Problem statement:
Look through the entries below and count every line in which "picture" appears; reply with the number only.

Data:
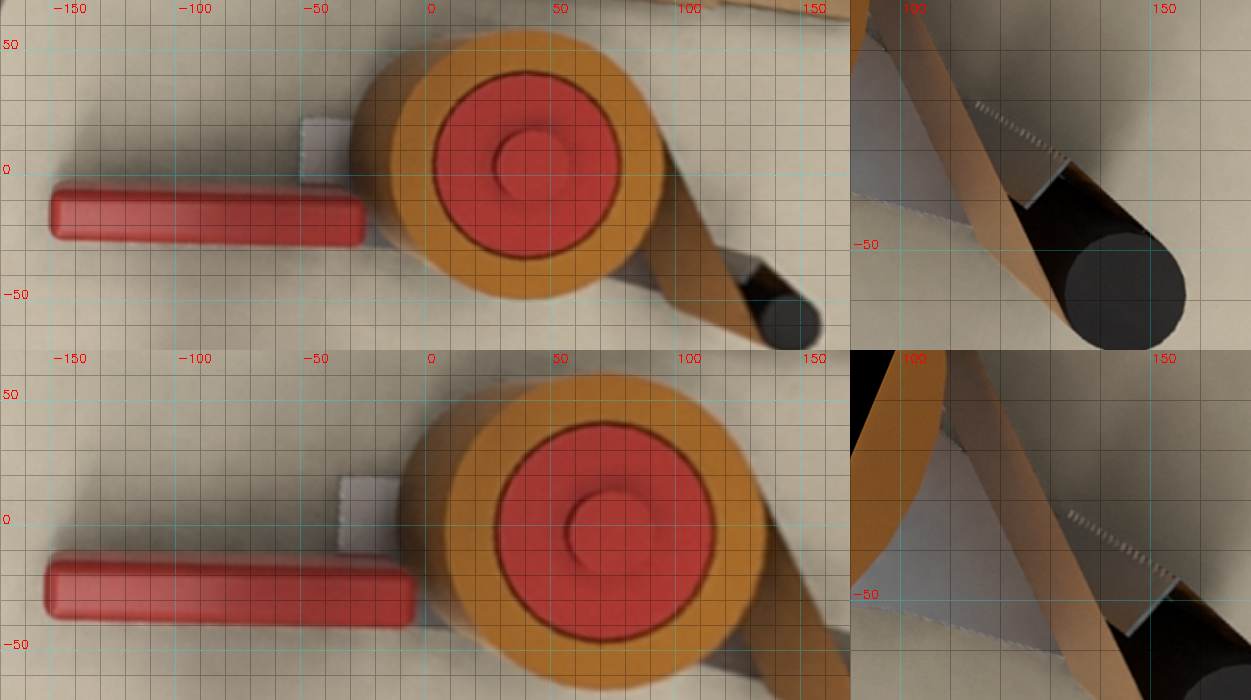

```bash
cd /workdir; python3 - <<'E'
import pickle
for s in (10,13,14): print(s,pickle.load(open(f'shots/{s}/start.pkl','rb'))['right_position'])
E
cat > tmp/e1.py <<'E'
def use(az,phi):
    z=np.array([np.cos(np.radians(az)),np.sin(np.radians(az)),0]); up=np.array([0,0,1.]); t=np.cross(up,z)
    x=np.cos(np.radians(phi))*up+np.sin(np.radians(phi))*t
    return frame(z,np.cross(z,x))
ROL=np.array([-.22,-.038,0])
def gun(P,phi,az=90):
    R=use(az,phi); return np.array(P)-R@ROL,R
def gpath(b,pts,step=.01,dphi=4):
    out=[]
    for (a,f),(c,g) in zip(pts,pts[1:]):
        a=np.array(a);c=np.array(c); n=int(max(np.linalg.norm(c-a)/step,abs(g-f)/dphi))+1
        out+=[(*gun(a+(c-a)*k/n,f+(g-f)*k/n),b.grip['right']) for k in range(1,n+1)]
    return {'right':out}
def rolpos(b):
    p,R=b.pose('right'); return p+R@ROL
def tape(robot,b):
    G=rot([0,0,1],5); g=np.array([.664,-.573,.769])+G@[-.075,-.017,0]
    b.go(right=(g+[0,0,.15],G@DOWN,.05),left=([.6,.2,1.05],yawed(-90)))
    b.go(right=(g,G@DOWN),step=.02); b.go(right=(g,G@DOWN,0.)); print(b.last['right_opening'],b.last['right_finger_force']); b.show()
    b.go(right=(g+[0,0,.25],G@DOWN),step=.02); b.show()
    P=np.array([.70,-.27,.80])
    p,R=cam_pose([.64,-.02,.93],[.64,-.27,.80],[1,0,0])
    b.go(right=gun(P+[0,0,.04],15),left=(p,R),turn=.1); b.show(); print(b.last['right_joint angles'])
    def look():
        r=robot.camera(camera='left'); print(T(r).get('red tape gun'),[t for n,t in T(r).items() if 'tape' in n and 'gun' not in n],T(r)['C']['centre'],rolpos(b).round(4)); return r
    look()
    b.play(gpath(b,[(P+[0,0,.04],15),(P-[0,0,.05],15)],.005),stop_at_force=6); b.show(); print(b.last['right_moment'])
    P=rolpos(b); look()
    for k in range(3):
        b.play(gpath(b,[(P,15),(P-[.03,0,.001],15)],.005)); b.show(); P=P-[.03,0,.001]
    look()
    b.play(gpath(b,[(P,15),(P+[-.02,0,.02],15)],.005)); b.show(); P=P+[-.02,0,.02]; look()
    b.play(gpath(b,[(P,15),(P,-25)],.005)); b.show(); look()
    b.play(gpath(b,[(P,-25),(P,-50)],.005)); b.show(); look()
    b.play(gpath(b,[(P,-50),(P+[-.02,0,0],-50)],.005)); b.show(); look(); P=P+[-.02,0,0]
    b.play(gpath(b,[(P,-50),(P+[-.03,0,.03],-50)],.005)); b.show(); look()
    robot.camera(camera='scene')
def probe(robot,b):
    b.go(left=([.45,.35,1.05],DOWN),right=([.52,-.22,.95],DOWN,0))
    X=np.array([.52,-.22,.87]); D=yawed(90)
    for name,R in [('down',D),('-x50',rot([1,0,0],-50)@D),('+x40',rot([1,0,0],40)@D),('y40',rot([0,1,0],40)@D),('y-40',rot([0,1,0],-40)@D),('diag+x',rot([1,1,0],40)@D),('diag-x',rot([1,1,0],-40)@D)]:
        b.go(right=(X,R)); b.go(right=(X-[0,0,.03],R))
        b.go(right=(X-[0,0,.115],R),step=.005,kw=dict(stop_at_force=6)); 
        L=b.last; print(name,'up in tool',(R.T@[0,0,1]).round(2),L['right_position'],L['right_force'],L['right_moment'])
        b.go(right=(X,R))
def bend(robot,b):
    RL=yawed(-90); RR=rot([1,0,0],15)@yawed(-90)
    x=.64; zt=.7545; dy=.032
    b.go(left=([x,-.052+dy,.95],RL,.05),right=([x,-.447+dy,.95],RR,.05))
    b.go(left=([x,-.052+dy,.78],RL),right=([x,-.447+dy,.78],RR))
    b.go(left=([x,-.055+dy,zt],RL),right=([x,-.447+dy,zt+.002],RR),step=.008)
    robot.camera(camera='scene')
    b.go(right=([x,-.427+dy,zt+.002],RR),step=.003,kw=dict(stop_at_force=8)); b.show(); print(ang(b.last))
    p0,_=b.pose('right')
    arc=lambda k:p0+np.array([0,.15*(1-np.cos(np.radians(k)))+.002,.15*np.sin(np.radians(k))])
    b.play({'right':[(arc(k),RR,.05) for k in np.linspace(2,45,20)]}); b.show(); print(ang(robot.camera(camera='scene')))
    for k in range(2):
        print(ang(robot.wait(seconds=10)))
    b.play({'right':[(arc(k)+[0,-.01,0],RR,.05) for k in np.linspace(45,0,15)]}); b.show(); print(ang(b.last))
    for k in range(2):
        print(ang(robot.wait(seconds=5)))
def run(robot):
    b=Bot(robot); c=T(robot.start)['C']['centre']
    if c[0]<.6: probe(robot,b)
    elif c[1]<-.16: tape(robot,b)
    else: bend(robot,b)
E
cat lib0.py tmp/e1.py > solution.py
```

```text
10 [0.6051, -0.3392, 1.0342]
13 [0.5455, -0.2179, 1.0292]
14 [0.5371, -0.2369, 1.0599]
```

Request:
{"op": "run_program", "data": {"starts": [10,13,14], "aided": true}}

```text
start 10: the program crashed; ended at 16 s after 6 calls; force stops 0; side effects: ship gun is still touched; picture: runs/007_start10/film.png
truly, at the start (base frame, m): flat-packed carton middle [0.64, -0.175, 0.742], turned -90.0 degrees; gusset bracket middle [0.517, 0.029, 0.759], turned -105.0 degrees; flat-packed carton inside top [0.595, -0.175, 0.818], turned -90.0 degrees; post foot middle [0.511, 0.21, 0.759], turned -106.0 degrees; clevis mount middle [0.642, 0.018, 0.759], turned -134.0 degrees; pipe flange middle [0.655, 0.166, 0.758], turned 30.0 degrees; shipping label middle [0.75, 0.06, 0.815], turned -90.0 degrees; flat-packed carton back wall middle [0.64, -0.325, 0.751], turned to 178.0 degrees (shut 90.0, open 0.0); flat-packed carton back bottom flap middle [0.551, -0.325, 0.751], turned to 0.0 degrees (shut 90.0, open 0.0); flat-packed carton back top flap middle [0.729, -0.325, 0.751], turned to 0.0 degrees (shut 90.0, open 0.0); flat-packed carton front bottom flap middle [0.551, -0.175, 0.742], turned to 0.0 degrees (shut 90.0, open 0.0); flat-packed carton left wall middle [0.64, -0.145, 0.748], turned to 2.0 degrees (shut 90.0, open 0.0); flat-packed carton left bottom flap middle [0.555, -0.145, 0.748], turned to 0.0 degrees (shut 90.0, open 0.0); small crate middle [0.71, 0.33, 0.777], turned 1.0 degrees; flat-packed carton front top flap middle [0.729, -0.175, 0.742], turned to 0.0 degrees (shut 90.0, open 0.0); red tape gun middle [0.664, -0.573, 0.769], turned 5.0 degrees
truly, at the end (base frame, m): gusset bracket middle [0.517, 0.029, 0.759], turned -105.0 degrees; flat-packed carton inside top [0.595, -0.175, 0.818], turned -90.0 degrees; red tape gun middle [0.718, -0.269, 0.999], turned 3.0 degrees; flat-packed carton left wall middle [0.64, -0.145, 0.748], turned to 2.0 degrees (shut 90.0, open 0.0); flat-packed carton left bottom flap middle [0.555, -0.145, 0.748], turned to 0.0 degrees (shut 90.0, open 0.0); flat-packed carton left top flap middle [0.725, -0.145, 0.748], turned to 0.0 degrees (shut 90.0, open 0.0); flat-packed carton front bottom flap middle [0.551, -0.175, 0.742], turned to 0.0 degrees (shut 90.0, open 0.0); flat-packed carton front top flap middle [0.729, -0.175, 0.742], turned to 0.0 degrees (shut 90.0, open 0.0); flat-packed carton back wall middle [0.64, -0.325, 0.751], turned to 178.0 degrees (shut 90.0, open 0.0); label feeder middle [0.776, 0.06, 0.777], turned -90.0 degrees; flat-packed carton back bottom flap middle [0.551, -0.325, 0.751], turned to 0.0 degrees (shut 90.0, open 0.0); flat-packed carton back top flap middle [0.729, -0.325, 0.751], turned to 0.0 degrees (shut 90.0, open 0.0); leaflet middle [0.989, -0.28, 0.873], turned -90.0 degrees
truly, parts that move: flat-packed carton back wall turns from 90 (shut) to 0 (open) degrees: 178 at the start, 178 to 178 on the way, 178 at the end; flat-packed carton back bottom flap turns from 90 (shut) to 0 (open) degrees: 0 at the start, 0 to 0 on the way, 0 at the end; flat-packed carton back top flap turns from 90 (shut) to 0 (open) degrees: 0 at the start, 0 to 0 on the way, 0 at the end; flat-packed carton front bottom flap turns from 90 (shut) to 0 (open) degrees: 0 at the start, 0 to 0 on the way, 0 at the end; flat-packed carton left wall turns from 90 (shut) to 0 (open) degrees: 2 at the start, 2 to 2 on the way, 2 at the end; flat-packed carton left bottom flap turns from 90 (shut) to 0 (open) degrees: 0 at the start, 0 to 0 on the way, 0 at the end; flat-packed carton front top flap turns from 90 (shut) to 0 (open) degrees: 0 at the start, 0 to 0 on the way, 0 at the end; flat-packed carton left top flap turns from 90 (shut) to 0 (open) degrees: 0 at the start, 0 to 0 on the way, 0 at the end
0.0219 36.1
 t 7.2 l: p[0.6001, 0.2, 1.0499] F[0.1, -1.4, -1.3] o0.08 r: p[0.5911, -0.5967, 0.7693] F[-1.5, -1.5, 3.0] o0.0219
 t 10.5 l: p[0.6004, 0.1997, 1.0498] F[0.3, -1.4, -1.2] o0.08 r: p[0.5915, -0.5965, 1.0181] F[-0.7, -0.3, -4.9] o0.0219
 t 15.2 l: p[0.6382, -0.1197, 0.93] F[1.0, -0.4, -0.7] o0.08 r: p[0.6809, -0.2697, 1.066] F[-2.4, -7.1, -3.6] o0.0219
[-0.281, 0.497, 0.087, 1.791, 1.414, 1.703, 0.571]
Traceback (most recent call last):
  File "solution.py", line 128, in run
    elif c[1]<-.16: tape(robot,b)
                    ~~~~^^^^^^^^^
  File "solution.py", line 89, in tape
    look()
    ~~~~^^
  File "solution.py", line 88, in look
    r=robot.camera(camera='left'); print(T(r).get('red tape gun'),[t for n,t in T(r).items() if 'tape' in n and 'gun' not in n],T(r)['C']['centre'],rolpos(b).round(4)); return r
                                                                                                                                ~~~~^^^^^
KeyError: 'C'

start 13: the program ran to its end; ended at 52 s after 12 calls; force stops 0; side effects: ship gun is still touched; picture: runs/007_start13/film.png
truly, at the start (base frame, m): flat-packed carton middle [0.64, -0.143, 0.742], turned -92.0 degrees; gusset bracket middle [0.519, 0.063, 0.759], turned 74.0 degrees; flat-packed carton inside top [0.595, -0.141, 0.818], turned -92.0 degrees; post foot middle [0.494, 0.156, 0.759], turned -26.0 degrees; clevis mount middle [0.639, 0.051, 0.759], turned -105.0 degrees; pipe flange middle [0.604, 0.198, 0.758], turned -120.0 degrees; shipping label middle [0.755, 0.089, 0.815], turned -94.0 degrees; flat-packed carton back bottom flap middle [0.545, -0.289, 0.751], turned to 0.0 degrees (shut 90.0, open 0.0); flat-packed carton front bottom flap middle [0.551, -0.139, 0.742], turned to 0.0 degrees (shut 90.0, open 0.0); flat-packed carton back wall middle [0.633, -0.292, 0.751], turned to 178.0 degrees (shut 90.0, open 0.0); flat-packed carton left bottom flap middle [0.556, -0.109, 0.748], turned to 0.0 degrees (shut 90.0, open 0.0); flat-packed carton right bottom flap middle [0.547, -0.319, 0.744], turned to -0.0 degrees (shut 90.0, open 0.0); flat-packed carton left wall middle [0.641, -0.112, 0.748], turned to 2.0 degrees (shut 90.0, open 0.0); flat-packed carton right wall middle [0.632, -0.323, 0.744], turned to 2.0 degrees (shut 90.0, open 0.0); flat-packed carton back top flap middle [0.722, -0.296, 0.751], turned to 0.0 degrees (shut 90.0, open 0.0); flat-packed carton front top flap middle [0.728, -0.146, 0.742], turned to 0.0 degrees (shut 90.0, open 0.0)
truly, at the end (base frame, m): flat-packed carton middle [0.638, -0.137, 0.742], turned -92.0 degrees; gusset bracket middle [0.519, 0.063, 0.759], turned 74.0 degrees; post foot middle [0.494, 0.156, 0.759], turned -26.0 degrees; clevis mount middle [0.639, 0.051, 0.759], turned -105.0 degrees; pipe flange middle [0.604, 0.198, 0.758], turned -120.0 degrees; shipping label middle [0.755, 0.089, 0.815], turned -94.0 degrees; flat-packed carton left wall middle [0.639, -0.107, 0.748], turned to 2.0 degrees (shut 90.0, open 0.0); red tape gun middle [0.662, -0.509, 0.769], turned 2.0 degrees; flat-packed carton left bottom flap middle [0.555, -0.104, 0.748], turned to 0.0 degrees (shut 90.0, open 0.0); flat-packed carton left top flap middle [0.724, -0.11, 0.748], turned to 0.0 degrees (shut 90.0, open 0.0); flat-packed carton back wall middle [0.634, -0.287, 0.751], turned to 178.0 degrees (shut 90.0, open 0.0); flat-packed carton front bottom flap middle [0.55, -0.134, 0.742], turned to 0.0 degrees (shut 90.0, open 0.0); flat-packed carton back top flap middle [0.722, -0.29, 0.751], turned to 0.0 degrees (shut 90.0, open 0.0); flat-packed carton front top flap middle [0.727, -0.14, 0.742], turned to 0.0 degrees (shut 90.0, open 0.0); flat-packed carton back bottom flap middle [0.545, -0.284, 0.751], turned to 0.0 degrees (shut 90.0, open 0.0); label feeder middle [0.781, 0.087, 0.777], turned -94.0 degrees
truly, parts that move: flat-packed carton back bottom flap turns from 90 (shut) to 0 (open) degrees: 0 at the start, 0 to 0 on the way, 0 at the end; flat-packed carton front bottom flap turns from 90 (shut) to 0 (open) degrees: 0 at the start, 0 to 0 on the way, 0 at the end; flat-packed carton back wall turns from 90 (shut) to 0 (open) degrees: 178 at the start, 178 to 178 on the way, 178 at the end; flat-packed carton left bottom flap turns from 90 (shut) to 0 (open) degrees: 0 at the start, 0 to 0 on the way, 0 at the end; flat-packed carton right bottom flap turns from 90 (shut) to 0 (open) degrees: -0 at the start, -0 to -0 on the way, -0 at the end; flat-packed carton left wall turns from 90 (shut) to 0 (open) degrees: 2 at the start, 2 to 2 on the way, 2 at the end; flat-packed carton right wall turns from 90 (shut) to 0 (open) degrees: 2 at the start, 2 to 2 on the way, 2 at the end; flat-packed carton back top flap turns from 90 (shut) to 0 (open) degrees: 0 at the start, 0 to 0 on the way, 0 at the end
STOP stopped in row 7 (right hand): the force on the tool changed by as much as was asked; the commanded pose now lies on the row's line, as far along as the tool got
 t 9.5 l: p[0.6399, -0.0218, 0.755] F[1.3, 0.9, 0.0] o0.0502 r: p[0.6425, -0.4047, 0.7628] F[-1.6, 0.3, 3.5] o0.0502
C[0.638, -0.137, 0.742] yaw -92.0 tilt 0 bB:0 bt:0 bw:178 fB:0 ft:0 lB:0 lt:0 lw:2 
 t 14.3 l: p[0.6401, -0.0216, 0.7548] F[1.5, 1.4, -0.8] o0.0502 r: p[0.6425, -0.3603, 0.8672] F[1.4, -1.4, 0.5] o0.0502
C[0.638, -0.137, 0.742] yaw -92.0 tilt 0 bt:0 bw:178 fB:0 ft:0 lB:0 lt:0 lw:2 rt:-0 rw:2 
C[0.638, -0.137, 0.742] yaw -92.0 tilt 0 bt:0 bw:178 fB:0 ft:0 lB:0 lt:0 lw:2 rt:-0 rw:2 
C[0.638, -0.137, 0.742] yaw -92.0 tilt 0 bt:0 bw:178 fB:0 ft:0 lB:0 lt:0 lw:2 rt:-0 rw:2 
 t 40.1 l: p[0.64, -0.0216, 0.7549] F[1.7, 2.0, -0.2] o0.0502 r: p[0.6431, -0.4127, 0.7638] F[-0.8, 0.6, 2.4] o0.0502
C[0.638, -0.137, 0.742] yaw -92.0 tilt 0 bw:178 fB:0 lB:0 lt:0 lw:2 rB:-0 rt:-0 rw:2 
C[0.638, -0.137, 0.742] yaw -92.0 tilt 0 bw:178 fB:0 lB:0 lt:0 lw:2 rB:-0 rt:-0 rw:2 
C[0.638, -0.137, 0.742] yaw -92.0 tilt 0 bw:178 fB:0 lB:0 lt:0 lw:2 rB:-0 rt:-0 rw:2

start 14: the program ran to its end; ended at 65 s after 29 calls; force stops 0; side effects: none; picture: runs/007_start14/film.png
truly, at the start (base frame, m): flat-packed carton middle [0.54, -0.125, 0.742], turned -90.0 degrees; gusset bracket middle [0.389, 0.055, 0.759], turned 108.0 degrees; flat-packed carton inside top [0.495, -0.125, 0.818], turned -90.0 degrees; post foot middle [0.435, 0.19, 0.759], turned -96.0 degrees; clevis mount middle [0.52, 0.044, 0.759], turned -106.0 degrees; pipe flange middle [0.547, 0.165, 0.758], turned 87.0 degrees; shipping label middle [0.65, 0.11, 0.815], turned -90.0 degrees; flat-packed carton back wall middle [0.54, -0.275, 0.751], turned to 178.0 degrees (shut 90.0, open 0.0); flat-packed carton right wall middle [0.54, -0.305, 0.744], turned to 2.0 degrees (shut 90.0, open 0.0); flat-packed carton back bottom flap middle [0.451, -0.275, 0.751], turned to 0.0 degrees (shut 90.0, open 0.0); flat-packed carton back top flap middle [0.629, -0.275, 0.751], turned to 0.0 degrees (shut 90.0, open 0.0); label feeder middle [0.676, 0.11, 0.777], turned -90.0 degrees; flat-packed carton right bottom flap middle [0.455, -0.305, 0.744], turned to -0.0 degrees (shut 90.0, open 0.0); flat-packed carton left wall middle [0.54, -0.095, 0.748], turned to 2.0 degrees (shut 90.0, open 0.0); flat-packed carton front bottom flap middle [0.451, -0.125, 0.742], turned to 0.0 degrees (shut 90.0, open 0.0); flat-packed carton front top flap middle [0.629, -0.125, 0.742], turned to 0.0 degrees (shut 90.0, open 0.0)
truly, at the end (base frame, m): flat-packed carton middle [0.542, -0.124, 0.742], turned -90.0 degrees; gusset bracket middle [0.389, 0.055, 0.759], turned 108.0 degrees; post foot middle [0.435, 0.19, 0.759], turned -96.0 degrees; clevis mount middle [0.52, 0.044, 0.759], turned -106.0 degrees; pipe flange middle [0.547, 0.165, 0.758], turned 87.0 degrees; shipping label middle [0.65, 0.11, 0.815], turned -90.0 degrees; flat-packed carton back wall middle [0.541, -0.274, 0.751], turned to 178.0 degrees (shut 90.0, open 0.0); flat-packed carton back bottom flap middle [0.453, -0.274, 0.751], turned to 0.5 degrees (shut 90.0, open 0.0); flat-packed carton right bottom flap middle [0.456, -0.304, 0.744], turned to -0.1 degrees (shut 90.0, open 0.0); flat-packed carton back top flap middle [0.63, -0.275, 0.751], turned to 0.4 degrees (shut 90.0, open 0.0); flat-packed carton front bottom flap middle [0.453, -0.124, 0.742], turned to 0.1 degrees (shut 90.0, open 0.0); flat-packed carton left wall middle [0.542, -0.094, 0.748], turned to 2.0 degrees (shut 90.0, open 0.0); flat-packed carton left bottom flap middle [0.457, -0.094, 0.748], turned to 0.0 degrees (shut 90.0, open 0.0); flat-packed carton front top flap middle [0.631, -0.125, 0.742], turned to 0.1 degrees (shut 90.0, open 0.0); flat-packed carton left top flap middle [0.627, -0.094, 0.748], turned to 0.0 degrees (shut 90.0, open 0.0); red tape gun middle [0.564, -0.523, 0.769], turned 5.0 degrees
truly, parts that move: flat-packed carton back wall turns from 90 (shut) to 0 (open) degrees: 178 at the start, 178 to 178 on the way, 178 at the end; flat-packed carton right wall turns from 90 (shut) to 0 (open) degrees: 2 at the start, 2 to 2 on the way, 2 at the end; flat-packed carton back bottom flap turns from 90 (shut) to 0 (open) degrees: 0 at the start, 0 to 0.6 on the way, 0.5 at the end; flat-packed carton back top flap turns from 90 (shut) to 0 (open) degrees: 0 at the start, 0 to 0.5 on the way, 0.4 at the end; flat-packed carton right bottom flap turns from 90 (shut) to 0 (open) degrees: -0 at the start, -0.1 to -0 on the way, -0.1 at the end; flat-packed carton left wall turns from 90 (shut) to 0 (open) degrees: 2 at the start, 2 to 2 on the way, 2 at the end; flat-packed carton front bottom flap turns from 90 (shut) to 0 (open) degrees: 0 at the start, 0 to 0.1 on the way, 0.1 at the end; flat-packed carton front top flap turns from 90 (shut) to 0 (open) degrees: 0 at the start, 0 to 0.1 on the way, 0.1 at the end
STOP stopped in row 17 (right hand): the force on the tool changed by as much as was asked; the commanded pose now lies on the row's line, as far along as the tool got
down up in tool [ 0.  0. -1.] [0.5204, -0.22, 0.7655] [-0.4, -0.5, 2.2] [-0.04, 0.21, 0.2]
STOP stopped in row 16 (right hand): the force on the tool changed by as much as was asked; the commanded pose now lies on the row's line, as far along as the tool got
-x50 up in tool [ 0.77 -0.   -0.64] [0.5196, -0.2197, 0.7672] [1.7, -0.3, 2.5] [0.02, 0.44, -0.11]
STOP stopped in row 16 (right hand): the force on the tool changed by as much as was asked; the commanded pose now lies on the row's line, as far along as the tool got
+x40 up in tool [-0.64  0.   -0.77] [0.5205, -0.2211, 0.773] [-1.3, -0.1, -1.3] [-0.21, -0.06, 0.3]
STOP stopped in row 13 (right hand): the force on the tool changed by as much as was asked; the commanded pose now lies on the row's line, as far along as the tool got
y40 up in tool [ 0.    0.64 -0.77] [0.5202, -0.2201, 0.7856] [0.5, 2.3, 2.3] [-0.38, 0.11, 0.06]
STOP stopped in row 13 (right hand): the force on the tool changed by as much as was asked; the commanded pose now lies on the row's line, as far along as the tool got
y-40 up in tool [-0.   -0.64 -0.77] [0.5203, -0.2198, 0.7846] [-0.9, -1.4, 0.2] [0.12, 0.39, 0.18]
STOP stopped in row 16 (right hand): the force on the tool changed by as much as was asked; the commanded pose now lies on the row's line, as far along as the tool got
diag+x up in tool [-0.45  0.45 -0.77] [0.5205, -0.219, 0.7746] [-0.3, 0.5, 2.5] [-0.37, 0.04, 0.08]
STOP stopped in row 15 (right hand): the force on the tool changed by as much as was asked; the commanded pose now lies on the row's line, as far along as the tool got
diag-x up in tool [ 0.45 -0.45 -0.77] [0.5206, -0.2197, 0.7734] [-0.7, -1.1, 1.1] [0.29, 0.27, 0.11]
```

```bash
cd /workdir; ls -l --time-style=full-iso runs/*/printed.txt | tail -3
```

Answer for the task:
3